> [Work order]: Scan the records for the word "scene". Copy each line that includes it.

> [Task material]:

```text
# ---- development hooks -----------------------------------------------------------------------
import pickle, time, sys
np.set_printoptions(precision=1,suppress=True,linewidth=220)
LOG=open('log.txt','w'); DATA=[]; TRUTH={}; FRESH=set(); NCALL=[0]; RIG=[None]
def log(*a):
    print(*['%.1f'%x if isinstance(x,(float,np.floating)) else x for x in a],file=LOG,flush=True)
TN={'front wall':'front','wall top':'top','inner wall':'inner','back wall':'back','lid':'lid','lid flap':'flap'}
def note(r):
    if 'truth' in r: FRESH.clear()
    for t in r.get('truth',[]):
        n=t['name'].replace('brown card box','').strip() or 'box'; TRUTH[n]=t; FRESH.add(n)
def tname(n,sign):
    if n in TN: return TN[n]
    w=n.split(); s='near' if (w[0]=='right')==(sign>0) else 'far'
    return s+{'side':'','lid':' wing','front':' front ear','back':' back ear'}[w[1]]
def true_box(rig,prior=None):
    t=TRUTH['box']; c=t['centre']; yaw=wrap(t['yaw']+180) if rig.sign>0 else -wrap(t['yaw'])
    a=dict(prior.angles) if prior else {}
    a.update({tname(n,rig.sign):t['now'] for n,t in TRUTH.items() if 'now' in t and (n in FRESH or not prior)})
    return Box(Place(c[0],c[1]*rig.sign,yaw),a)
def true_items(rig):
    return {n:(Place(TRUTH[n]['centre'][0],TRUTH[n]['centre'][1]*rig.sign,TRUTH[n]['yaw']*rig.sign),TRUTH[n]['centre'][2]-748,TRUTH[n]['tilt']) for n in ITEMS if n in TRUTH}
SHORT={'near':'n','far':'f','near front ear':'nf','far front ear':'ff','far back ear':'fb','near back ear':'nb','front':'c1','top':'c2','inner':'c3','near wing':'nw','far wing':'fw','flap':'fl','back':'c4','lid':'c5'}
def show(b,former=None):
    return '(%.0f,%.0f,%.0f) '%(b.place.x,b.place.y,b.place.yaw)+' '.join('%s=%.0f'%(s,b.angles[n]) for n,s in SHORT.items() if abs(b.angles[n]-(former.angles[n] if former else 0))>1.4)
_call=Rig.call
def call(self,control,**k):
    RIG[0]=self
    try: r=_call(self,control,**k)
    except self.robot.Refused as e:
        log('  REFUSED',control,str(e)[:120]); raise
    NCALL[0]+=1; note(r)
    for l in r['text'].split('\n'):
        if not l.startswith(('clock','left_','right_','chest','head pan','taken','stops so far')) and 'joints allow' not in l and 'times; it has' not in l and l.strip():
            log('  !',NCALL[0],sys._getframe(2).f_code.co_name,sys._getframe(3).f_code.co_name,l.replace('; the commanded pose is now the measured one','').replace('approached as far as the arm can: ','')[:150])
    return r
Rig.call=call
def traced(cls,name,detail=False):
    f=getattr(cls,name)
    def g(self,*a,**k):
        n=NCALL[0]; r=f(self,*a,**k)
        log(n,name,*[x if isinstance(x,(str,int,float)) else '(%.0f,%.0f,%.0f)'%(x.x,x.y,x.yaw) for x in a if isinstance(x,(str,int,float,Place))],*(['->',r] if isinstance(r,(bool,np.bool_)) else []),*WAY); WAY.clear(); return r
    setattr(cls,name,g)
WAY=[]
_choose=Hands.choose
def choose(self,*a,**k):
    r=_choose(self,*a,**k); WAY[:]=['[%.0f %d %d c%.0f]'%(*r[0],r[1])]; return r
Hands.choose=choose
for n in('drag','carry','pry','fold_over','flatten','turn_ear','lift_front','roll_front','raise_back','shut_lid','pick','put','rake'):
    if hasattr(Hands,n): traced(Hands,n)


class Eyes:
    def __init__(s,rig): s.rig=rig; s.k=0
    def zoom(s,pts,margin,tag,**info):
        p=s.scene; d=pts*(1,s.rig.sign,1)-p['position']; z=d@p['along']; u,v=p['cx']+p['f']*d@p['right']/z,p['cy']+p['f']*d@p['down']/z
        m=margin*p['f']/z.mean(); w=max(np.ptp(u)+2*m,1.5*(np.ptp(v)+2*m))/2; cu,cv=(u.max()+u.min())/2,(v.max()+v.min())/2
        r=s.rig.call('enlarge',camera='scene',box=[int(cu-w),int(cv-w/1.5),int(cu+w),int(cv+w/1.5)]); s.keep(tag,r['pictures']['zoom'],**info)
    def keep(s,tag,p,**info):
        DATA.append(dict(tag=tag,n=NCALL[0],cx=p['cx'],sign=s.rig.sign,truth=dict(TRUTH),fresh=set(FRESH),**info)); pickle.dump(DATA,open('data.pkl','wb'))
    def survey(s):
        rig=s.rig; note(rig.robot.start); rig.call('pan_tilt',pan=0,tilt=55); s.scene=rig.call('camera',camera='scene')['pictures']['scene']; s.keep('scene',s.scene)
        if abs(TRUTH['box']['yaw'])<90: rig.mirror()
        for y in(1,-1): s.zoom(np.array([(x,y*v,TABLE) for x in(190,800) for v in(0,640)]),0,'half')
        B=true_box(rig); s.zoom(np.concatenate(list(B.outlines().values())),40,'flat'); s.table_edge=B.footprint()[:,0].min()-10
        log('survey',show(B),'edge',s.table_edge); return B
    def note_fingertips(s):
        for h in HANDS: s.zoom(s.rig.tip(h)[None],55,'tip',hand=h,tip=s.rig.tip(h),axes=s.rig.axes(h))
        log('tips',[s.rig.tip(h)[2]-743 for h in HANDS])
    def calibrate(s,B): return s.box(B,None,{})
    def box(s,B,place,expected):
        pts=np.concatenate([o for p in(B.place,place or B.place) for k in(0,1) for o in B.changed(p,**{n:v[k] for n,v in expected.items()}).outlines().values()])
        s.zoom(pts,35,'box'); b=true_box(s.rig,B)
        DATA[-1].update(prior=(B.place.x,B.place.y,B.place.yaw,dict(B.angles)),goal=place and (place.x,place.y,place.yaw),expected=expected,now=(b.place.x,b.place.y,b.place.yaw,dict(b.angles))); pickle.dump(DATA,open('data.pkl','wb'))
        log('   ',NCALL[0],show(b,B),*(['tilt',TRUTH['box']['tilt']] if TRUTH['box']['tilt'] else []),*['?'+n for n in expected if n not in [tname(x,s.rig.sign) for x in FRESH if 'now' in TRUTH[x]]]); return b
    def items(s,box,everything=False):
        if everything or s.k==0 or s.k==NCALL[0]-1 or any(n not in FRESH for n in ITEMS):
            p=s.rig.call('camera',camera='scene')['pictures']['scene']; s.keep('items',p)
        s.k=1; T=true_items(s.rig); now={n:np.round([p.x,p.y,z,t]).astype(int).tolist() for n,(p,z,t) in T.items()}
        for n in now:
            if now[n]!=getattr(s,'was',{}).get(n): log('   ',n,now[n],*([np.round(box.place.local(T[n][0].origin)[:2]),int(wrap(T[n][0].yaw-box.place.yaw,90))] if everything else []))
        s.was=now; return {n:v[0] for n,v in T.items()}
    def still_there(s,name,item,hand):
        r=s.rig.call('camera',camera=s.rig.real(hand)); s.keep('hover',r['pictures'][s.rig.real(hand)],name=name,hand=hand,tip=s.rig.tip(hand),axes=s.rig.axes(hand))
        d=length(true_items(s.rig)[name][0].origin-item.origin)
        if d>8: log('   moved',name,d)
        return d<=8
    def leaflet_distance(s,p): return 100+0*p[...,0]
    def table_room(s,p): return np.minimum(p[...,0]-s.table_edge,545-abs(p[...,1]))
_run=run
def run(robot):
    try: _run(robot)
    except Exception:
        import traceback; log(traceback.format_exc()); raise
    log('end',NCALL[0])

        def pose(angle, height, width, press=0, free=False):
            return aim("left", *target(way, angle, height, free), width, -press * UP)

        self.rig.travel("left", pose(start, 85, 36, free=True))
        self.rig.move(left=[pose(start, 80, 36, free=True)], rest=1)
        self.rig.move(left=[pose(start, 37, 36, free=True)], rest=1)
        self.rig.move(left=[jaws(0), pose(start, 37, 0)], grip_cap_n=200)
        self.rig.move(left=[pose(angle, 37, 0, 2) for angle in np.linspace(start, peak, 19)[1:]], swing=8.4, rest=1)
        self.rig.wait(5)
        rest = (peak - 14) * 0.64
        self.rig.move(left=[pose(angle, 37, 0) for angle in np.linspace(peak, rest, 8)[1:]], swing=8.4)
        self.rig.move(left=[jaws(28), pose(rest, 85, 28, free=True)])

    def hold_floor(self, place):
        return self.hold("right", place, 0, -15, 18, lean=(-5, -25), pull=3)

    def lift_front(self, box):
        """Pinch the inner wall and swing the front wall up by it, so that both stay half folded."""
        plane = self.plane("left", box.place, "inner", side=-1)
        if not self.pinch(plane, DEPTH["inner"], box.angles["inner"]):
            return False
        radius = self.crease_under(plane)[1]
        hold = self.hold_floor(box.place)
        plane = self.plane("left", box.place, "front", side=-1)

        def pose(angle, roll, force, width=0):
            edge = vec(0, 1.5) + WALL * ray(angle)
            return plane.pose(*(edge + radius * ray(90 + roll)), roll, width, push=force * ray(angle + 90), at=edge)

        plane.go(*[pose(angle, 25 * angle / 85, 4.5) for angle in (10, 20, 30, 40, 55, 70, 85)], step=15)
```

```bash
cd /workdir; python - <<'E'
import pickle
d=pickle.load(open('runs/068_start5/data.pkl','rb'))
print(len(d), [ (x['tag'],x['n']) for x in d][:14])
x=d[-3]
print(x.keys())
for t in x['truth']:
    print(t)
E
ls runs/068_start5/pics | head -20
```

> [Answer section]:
        p=s.scene; d=pts*(1,s.rig.sign,1)-p['position']; z=d@p['along']; u,v=p['cx']+p['f']*d@p['right']/z,p['cy']+p['f']*d@p['down']/z
        r=s.rig.call('enlarge',camera='scene',box=[int(cu-w),int(cv-w/1.5),int(cu+w),int(cv+w/1.5)]); s.keep(tag,r['pictures']['zoom'],**info)
        rig=s.rig; note(rig.robot.start); rig.call('pan_tilt',pan=0,tilt=55); s.scene=rig.call('camera',camera='scene')['pictures']['scene']; s.keep('scene',s.scene)
            p=s.rig.call('camera',camera='scene')['pictures']['scene']; s.keep('items',p)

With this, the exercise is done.